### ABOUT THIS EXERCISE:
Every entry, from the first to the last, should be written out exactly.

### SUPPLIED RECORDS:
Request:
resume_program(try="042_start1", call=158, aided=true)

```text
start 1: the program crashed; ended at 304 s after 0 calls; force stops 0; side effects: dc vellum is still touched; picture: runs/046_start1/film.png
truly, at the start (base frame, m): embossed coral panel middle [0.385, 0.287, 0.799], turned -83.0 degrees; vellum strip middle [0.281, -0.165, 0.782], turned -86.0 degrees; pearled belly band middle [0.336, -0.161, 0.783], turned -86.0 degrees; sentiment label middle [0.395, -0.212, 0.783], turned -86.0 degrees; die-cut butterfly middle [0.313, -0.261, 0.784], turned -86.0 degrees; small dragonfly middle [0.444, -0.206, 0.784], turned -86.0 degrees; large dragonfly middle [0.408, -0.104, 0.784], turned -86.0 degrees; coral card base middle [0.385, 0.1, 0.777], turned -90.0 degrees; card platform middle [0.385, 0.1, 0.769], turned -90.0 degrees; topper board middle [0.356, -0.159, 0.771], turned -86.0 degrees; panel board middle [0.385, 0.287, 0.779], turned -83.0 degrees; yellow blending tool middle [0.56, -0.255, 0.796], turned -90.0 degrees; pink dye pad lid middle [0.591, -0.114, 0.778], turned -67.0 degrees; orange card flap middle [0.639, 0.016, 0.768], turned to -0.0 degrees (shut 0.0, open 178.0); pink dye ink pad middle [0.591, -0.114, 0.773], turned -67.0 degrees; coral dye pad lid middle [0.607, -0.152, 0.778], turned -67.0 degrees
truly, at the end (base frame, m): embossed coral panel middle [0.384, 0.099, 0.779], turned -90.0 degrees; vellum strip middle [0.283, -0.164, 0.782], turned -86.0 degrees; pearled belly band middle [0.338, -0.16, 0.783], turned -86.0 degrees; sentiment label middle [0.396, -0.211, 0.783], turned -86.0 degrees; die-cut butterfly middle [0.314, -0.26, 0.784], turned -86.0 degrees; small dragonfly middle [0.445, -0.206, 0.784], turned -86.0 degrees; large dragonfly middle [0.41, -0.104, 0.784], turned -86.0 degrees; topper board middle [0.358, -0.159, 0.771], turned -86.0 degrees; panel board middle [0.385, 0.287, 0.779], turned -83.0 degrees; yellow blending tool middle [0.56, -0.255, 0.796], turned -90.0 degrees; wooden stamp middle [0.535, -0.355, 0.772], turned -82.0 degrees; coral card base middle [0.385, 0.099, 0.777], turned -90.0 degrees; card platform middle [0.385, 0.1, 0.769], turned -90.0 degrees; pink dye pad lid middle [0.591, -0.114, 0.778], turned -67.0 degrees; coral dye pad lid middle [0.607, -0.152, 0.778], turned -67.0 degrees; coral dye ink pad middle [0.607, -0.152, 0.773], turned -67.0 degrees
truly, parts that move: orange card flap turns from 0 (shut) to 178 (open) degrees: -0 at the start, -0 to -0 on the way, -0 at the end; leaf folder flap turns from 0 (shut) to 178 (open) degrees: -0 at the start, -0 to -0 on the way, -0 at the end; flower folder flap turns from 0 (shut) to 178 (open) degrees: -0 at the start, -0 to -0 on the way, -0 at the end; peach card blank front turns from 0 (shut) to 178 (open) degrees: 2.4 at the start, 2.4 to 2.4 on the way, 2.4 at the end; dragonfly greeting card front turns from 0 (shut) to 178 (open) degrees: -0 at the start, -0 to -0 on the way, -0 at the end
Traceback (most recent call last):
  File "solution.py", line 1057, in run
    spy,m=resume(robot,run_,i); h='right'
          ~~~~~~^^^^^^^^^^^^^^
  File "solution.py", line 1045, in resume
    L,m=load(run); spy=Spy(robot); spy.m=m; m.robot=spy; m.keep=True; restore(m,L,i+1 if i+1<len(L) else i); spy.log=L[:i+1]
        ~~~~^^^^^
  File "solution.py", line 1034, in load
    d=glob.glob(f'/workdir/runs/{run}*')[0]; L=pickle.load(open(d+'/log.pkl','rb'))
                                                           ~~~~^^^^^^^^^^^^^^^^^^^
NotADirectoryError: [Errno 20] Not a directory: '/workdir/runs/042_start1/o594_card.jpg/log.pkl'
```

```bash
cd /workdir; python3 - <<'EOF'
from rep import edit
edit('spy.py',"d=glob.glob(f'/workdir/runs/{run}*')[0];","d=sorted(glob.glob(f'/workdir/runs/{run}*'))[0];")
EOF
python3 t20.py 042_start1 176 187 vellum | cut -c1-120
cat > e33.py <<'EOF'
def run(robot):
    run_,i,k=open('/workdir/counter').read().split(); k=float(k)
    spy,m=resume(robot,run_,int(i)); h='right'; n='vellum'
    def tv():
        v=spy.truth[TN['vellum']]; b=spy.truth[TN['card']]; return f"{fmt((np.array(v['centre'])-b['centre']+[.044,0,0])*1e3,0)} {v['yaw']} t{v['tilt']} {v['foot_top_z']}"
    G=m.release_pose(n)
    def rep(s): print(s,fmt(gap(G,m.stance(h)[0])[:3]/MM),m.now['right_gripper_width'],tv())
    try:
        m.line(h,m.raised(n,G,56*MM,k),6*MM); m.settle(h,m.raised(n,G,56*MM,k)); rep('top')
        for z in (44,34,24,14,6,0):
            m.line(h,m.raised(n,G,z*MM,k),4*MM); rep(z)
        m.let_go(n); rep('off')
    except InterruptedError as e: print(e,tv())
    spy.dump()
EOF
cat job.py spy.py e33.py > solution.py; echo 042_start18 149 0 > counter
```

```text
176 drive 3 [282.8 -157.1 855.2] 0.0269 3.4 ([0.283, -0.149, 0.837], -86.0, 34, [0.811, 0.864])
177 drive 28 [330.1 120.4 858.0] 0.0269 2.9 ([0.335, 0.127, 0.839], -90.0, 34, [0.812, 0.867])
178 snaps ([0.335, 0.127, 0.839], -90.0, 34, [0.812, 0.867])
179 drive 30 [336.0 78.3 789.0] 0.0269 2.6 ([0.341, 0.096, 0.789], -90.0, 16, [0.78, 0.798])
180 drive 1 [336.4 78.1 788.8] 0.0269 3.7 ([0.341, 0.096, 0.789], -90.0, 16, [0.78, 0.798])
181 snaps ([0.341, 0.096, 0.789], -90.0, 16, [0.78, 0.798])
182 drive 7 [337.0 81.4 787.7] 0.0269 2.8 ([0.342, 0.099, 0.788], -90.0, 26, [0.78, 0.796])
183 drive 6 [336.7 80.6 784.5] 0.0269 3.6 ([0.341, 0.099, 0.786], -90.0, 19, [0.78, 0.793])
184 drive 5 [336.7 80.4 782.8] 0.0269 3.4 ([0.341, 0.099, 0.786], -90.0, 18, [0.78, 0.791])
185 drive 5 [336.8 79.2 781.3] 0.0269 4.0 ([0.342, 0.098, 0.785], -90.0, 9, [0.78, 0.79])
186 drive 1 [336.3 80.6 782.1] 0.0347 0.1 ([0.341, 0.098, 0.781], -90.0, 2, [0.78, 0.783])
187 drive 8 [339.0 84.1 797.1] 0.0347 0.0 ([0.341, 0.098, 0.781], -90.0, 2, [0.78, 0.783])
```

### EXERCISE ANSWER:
Request:
resume_program(try="042_start1", call=158, aided=true)

```text
start 1: the program crashed; ended at 304 s after 0 calls; force stops 0; side effects: dc vellum is still touched; picture: runs/046_start1/film.png
truly, at the start (base frame, m): embossed coral panel middle [0.385, 0.287, 0.799], turned -83.0 degrees; vellum strip middle [0.281, -0.165, 0.782], turned -86.0 degrees; pearled belly band middle [0.336, -0.161, 0.783], turned -86.0 degrees; sentiment label middle [0.395, -0.212, 0.783], turned -86.0 degrees; die-cut butterfly middle [0.313, -0.261, 0.784], turned -86.0 degrees; small dragonfly middle [0.444, -0.206, 0.784], turned -86.0 degrees; large dragonfly middle [0.408, -0.104, 0.784], turned -86.0 degrees; coral card base middle [0.385, 0.1, 0.777], turned -90.0 degrees; card platform middle [0.385, 0.1, 0.769], turned -90.0 degrees; topper board middle [0.356, -0.159, 0.771], turned -86.0 degrees; panel board middle [0.385, 0.287, 0.779], turned -83.0 degrees; yellow blending tool middle [0.56, -0.255, 0.796], turned -90.0 degrees; pink dye pad lid middle [0.591, -0.114, 0.778], turned -67.0 degrees; orange card flap middle [0.639, 0.016, 0.768], turned to -0.0 degrees (shut 0.0, open 178.0); pink dye ink pad middle [0.591, -0.114, 0.773], turned -67.0 degrees; coral dye pad lid middle [0.607, -0.152, 0.778], turned -67.0 degrees
truly, at the end (base frame, m): embossed coral panel middle [0.384, 0.099, 0.779], turned -90.0 degrees; vellum strip middle [0.283, -0.164, 0.782], turned -86.0 degrees; pearled belly band middle [0.338, -0.16, 0.783], turned -86.0 degrees; sentiment label middle [0.396, -0.211, 0.783], turned -86.0 degrees; die-cut butterfly middle [0.314, -0.26, 0.784], turned -86.0 degrees; small dragonfly middle [0.445, -0.206, 0.784], turned -86.0 degrees; large dragonfly middle [0.41, -0.104, 0.784], turned -86.0 degrees; topper board middle [0.358, -0.159, 0.771], turned -86.0 degrees; panel board middle [0.385, 0.287, 0.779], turned -83.0 degrees; yellow blending tool middle [0.56, -0.255, 0.796], turned -90.0 degrees; wooden stamp middle [0.535, -0.355, 0.772], turned -82.0 degrees; coral card base middle [0.385, 0.099, 0.777], turned -90.0 degrees; card platform middle [0.385, 0.1, 0.769], turned -90.0 degrees; pink dye pad lid middle [0.591, -0.114, 0.778], turned -67.0 degrees; coral dye pad lid middle [0.607, -0.152, 0.778], turned -67.0 degrees; coral dye ink pad middle [0.607, -0.152, 0.773], turned -67.0 degrees
truly, parts that move: orange card flap turns from 0 (shut) to 178 (open) degrees: -0 at the start, -0 to -0 on the way, -0 at the end; leaf folder flap turns from 0 (shut) to 178 (open) degrees: -0 at the start, -0 to -0 on the way, -0 at the end; flower folder flap turns from 0 (shut) to 178 (open) degrees: -0 at the start, -0 to -0 on the way, -0 at the end; peach card blank front turns from 0 (shut) to 178 (open) degrees: 2.4 at the start, 2.4 to 2.4 on the way, 2.4 at the end; dragonfly greeting card front turns from 0 (shut) to 178 (open) degrees: -0 at the start, -0 to -0 on the way, -0 at the end
Traceback (most recent call last):
  File "solution.py", line 1057, in run
    spy,m=resume(robot,run_,i); h='right'
          ~~~~~~^^^^^^^^^^^^^^
  File "solution.py", line 1045, in resume
    L,m=load(run); spy=Spy(robot); spy.m=m; m.robot=spy; m.keep=True; restore(m,L,i+1 if i+1<len(L) else i); spy.log=L[:i+1]
        ~~~~^^^^^
  File "solution.py", line 1034, in load
    d=glob.glob(f'/workdir/runs/{run}*')[0]; L=pickle.load(open(d+'/log.pkl','rb'))
                                                           ~~~~^^^^^^^^^^^^^^^^^^^
NotADirectoryError: [Errno 20] Not a directory: '/workdir/runs/042_start1/o594_card.jpg/log.pkl'
```

```bash
cd /workdir; python3 - <<'EOF'
from rep import edit
edit('spy.py',"d=glob.glob(f'/workdir/runs/{run}*')[0];","d=sorted(glob.glob(f'/workdir/runs/{run}*'))[0];")
EOF
python3 t20.py 042_start1 176 187 vellum | cut -c1-120
cat > e33.py <<'EOF'
def run(robot):
    run_,i,k=open('/workdir/counter').read().split(); k=float(k)
    spy,m=resume(robot,run_,int(i)); h='right'; n='vellum'
    def tv():
        v=spy.truth[TN['vellum']]; b=spy.truth[TN['card']]; return f"{fmt((np.array(v['centre'])-b['centre']+[.044,0,0])*1e3,0)} {v['yaw']} t{v['tilt']} {v['foot_top_z']}"
    G=m.release_pose(n)
    def rep(s): print(s,fmt(gap(G,m.stance(h)[0])[:3]/MM),m.now['right_gripper_width'],tv())
    try:
        m.line(h,m.raised(n,G,56*MM,k),6*MM); m.settle(h,m.raised(n,G,56*MM,k)); rep('top')
        for z in (44,34,24,14,6,0):
            m.line(h,m.raised(n,G,z*MM,k),4*MM); rep(z)
        m.let_go(n); rep('off')
    except InterruptedError as e: print(e,tv())
    spy.dump()
EOF
cat job.py spy.py e33.py > solution.py; echo 042_start18 149 0 > counter
```

```text
176 drive 3 [282.8 -157.1 855.2] 0.0269 3.4 ([0.283, -0.149, 0.837], -86.0, 34, [0.811, 0.864])
177 drive 28 [330.1 120.4 858.0] 0.0269 2.9 ([0.335, 0.127, 0.839], -90.0, 34, [0.812, 0.867])
178 snaps ([0.335, 0.127, 0.839], -90.0, 34, [0.812, 0.867])
179 drive 30 [336.0 78.3 789.0] 0.0269 2.6 ([0.341, 0.096, 0.789], -90.0, 16, [0.78, 0.798])
180 drive 1 [336.4 78.1 788.8] 0.0269 3.7 ([0.341, 0.096, 0.789], -90.0, 16, [0.78, 0.798])
181 snaps ([0.341, 0.096, 0.789], -90.0, 16, [0.78, 0.798])
182 drive 7 [337.0 81.4 787.7] 0.0269 2.8 ([0.342, 0.099, 0.788], -90.0, 26, [0.78, 0.796])
183 drive 6 [336.7 80.6 784.5] 0.0269 3.6 ([0.341, 0.099, 0.786], -90.0, 19, [0.78, 0.793])
184 drive 5 [336.7 80.4 782.8] 0.0269 3.4 ([0.341, 0.099, 0.786], -90.0, 18, [0.78, 0.791])
185 drive 5 [336.8 79.2 781.3] 0.0269 4.0 ([0.342, 0.098, 0.785], -90.0, 9, [0.78, 0.79])
186 drive 1 [336.3 80.6 782.1] 0.0347 0.1 ([0.341, 0.098, 0.781], -90.0, 2, [0.78, 0.783])
187 drive 8 [339.0 84.1 797.1] 0.0347 0.0 ([0.341, 0.098, 0.781], -90.0, 2, [0.78, 0.783])
```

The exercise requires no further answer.